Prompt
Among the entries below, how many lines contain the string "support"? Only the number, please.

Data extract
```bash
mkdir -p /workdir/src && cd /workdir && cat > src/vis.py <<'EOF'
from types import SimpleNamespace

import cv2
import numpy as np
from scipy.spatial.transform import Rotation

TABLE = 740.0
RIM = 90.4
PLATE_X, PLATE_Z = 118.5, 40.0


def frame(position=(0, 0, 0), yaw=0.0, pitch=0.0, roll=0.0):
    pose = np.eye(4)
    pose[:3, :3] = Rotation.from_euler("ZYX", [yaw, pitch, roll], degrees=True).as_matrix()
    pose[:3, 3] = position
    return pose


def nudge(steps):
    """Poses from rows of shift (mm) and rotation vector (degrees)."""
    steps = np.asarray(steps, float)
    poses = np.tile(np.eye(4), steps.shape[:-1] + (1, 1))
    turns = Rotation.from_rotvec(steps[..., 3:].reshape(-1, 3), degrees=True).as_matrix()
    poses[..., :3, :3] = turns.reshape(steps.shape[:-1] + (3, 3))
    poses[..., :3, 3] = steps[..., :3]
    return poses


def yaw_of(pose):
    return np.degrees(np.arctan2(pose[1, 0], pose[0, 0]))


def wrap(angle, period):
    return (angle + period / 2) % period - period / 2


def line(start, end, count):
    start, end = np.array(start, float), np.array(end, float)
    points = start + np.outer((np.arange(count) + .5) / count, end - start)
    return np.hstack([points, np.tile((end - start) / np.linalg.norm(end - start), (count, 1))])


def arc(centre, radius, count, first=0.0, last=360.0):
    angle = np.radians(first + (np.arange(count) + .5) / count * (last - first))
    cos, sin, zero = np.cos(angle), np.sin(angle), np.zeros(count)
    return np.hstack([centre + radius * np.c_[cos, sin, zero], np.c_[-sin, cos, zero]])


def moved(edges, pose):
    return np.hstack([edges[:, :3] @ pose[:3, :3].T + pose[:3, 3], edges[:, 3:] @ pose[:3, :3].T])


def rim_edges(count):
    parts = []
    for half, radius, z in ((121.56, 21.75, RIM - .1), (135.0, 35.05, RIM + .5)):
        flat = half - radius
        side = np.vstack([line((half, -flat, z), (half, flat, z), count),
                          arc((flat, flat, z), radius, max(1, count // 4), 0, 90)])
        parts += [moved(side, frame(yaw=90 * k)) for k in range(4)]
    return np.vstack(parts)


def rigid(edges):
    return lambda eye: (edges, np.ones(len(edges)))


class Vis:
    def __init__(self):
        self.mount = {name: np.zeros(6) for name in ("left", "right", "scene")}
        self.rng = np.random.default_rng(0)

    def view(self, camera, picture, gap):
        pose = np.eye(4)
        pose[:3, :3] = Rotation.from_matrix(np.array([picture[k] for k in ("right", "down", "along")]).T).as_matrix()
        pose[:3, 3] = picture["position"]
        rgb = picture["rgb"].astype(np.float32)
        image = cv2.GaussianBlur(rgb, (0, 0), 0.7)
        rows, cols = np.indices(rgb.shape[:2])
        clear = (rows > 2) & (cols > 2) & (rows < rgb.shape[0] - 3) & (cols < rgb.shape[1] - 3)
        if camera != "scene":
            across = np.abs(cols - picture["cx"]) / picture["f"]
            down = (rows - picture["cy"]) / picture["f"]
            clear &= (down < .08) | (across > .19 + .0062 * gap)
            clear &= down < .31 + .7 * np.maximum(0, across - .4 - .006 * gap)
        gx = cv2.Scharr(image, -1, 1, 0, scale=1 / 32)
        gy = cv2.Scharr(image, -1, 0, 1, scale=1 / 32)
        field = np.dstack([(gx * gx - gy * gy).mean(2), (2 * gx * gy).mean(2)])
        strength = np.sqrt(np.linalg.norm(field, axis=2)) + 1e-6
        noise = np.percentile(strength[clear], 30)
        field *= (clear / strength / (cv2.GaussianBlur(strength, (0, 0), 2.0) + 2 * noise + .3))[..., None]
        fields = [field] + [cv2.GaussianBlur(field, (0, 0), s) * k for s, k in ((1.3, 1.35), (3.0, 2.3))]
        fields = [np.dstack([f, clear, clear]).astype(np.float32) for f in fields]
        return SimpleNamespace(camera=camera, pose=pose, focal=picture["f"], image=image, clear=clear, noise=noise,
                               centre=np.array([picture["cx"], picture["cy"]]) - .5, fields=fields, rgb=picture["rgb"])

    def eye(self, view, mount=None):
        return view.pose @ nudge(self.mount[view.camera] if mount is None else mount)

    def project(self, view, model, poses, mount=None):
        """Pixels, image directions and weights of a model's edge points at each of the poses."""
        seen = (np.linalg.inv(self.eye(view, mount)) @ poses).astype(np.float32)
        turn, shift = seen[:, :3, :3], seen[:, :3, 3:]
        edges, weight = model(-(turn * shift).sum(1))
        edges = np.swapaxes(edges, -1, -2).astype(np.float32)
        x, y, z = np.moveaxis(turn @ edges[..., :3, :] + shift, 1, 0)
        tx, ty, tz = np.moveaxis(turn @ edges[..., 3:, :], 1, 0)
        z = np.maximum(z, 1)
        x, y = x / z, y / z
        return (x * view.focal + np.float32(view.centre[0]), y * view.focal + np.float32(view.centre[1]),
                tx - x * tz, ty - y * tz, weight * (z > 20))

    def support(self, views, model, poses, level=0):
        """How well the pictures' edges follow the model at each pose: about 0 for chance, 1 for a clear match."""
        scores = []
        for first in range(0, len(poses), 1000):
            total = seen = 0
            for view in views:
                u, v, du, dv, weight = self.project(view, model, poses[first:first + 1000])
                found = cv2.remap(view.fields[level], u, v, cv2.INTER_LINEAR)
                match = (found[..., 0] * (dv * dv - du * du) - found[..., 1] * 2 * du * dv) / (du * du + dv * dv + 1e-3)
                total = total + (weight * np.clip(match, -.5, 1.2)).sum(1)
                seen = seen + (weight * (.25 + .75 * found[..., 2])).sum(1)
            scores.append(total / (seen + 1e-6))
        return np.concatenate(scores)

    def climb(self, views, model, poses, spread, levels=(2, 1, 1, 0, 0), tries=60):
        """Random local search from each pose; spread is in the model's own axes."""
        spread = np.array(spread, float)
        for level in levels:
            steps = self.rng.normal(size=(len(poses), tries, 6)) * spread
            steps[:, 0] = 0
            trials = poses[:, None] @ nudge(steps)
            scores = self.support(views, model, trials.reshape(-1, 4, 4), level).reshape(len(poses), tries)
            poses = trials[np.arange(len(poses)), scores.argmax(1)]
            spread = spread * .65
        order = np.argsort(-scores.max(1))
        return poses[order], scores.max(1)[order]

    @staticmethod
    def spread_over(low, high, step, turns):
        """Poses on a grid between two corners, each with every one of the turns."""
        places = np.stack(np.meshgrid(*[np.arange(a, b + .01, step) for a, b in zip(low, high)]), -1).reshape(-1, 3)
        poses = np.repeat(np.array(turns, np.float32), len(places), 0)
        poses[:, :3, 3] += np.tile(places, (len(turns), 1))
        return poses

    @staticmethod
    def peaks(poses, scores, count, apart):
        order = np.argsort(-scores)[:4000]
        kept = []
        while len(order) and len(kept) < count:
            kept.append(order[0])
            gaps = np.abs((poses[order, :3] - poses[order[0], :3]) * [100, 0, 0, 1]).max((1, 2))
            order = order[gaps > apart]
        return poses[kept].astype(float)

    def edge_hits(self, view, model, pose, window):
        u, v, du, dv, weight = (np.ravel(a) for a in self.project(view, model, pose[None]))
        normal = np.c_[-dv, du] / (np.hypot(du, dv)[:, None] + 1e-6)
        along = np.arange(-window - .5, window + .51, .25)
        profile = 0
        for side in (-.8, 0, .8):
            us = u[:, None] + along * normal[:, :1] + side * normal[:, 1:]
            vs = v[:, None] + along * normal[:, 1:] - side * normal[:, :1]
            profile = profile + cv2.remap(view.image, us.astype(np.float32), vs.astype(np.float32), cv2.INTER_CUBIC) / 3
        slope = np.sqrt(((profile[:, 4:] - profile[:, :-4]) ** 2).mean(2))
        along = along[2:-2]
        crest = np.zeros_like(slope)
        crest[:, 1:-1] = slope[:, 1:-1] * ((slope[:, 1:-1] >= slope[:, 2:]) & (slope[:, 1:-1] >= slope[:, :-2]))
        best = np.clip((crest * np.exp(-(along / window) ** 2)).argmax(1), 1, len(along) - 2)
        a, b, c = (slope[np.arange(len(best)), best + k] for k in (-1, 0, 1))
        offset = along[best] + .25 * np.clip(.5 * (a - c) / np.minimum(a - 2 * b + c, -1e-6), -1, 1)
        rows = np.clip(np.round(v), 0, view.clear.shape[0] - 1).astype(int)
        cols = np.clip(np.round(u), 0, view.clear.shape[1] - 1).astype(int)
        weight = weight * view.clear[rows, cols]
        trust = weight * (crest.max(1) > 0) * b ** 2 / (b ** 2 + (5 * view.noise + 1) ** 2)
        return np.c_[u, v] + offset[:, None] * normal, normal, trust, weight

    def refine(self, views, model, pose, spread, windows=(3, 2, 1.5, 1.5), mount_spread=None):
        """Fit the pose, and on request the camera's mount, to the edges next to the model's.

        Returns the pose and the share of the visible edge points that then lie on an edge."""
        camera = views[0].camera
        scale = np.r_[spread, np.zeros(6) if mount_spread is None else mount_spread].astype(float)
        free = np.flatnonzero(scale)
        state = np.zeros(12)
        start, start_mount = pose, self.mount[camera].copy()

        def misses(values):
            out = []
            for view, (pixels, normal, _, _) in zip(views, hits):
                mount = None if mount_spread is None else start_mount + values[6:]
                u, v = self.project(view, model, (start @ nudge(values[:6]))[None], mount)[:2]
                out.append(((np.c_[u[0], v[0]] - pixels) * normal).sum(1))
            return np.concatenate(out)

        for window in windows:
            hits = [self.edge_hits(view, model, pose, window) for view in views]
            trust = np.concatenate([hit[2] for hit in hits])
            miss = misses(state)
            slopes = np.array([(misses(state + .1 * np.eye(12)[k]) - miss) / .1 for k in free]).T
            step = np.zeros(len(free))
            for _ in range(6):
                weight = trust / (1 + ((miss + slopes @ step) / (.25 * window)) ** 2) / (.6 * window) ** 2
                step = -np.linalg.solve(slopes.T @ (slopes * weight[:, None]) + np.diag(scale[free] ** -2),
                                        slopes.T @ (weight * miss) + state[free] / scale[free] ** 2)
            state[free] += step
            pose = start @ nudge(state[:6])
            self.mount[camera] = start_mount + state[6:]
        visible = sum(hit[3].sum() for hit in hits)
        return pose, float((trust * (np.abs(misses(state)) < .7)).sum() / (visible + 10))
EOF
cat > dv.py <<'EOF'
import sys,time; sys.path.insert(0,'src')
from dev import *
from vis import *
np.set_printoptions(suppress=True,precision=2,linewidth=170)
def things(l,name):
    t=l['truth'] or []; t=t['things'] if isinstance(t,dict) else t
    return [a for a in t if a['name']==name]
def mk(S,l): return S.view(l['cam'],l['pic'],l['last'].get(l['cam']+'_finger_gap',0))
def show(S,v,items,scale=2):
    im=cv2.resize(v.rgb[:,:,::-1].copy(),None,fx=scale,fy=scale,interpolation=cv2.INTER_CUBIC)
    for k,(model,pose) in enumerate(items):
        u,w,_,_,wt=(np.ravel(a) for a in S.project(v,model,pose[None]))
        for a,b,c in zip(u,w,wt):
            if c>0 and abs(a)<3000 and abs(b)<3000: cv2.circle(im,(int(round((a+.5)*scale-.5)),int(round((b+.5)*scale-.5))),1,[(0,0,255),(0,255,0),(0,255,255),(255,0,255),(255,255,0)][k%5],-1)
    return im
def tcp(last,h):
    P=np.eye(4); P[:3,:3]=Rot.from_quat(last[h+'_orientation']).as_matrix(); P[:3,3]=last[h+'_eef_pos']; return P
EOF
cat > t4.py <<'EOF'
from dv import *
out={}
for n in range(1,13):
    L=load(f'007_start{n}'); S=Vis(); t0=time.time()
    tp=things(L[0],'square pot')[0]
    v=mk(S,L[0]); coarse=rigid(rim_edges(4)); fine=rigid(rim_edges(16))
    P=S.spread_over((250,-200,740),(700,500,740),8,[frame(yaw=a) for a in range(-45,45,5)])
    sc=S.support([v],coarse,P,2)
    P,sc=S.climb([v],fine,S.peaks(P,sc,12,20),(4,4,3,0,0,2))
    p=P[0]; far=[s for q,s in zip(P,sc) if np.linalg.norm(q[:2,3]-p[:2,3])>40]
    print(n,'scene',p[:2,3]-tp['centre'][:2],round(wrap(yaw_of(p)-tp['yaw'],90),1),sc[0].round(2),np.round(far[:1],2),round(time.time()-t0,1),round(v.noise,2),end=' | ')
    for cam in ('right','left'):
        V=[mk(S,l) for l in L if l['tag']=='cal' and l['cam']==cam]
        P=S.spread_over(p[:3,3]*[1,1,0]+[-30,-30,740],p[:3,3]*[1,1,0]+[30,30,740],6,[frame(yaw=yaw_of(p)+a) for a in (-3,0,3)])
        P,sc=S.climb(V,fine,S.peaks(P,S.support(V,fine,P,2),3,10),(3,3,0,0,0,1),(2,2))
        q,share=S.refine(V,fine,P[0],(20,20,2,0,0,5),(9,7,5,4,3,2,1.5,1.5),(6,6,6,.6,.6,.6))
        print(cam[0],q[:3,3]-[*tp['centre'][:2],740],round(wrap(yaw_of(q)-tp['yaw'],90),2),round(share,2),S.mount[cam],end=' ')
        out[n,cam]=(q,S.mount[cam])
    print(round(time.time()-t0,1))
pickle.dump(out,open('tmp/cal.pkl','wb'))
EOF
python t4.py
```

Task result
4